Adolescents number approximately 1.2 billion, are similarly distributed by sex, and represent 18% of the global population. This group is concentrated (88%) in low- and middle-income countries. Although according to the Convention on the Rights of the Child, any human being under the age of 18 is a child, in many regions their rights are systematically violated and, in a situation of total vulnerability, they are forced to adopt adult behaviors and roles early, depriving them of a stage key in their development and, in many cases, conditioning the rest of their lives.

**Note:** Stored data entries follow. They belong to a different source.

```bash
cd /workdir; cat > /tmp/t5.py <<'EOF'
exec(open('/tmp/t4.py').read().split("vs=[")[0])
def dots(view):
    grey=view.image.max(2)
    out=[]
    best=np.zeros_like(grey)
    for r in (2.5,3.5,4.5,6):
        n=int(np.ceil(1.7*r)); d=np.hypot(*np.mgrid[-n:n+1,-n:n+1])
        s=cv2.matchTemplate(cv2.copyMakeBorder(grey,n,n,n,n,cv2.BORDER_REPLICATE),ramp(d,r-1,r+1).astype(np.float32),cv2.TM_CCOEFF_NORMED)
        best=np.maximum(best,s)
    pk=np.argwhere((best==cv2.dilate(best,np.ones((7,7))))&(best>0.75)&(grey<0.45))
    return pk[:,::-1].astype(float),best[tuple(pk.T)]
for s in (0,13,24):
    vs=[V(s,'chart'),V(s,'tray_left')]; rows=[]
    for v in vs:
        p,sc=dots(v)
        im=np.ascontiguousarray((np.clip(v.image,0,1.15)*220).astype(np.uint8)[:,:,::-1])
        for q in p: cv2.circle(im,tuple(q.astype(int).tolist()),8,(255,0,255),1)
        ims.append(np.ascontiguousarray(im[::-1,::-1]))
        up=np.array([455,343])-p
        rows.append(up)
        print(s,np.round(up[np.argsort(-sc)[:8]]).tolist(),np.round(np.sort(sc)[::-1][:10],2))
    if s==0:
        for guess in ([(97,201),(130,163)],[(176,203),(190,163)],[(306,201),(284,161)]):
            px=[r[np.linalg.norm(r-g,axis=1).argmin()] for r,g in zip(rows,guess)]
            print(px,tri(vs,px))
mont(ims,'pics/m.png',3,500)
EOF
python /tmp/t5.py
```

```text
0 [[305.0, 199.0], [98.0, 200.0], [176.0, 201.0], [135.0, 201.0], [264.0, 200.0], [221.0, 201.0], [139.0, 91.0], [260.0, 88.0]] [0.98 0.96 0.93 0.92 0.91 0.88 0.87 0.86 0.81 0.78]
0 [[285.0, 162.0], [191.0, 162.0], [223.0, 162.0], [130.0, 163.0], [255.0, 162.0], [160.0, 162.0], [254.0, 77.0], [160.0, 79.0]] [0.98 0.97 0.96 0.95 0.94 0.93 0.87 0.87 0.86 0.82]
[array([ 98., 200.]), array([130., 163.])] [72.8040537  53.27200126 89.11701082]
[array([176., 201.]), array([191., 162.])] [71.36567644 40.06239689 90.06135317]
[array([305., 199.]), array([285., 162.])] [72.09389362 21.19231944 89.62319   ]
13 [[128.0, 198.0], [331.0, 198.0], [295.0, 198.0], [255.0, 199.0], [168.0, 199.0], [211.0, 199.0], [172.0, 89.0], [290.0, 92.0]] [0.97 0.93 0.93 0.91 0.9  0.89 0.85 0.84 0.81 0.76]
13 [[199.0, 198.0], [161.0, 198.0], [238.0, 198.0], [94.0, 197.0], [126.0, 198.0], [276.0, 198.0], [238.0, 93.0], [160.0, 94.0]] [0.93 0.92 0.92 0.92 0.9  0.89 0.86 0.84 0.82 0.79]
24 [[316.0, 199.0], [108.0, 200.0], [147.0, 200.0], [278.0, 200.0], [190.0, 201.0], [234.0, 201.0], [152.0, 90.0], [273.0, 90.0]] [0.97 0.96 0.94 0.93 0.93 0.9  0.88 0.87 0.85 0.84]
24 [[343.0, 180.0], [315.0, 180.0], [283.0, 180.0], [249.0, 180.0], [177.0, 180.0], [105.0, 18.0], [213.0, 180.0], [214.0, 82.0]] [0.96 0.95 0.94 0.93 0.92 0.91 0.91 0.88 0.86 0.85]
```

Adolescence has been considered a period of life in which you enjoy good health. This perception, added to the limited political voice of adolescents in front of other groups, has made them historically marginalized in the global health and development agenda. Although their mortality can be considered low, 1.5 million adolescents die each year from preventable causes or avoidablesuch as traffic accidents, HIV, suicide, respiratory diseases, and interpersonal violence. They are data that show that they are a group with specific needs. On the other hand, most of the determinants of their health are outside the health sector. This adds complexity and demands greater coordination between sectors, until now very marginal, but necessary to move forward.
Without minimizing aspects that affect adolescent boys in a greater proportion (violence, traffic accidents, child labor …), the impact of issues that affect girls (such as child marriage and adolescent pregnancy) have led to the failure to achieve the Millennium Development Goals (MDGs) has not been recognized by the governments of low- and middle-income countries, nor by the other actors involved.
This is especially evident in the case of ODM5 (improve maternal health), the furthest behind of all. Adolescents are estimated to contribute 70,000 to the total number of maternal deaths, with deaths from causes related to pregnancy and childbirth the second leading cause of death for the group of girls aged 15-19 years overall. At the same time, the data indicate that adolescent girls, especially unmarried ones, are the age group with the least access to contraception.
In turn, adolescent pregnancy has serious social consequences: it limits the possibility of continuing education, with the consequent negative impact on the income level and personal autonomy of adolescent mothers, which in turn has repercussions on health and on the educational level of your children. Finally, it also puts adolescent girls at higher risk of contracting Sexually Transmitted Infections and HIV.
However, with early marriage and adolescent pregnancy being such determinants of underdevelopment, when we analyze trends in recent years the conclusions are discouraging: progress in all regions has been scant and slow. More than 60 countries have prevalences of child or forced marriage of 20% or higher that have remained constant in the last decade. And teen pregnancy levels have also been stable since the 1990s.
Health inequities, that is, unjust and avoidable differences in health, are not alien to this population group either. Among adolescent girls there are great variations motivated by socioeconomic, gender, ethnic or geographical differences. An example: the adolescent fertility rate, that is, the number of births per 1,000 women between 15 and 19 years of age ranges between 1 and 299, depending on the countries). Where there are no fluctuations is in the trends, which are always the same: adolescents from rural areas, without education or with the lowest levels, and from the poorest quintiles are the most affected by adolescent pregnancy, compared to those in the area. urban, with secondary or higher education or in the richest quintiles of the population.
What can we expect in this new stage?
Adolescents have for the first time achieved visibility and a space of their own in the Sustainable Development Agenda adopted in September. The TO has crept into acronyms and major strategies. They have been recognized as a group with specific risks, rights and needs. Finally, a goal includes the elimination of child, forced or early marriage. It is a better framework from which to advocate for a greater allocation of resources and for the design of policies and programs with a focus on human rights, pro-equality and with greater integration between sectors. On the other hand, while there is only one specific health goal (SDG3), most of the other goals are closely related to it (SDG1: Poverty reduction and social protection, SDG2: Food security and nutrition, SDG4: Education, SDG5: Sexual and reproductive health and rights, sexual violence, child marriage, female genital mutilation, SDG8: Economic growth, or SDG10: Reduction of inequality).
In any case, addressing the needs of the fifth of the population of developing countries, which contributes to the 35% of the global disease burden, is an indispensable requirement for a true sustainable development. If confirmed, it would be the best way to make up for this historical omission to today’s adolescents who were born precisely around the declaration of the MDGs in 2000 and to subsequent generations.
Anna Lucas is coordinator of the Maternal, Child and Reproductive Health Initiative of the Barcelona Institute of Global Health (ISGlobal).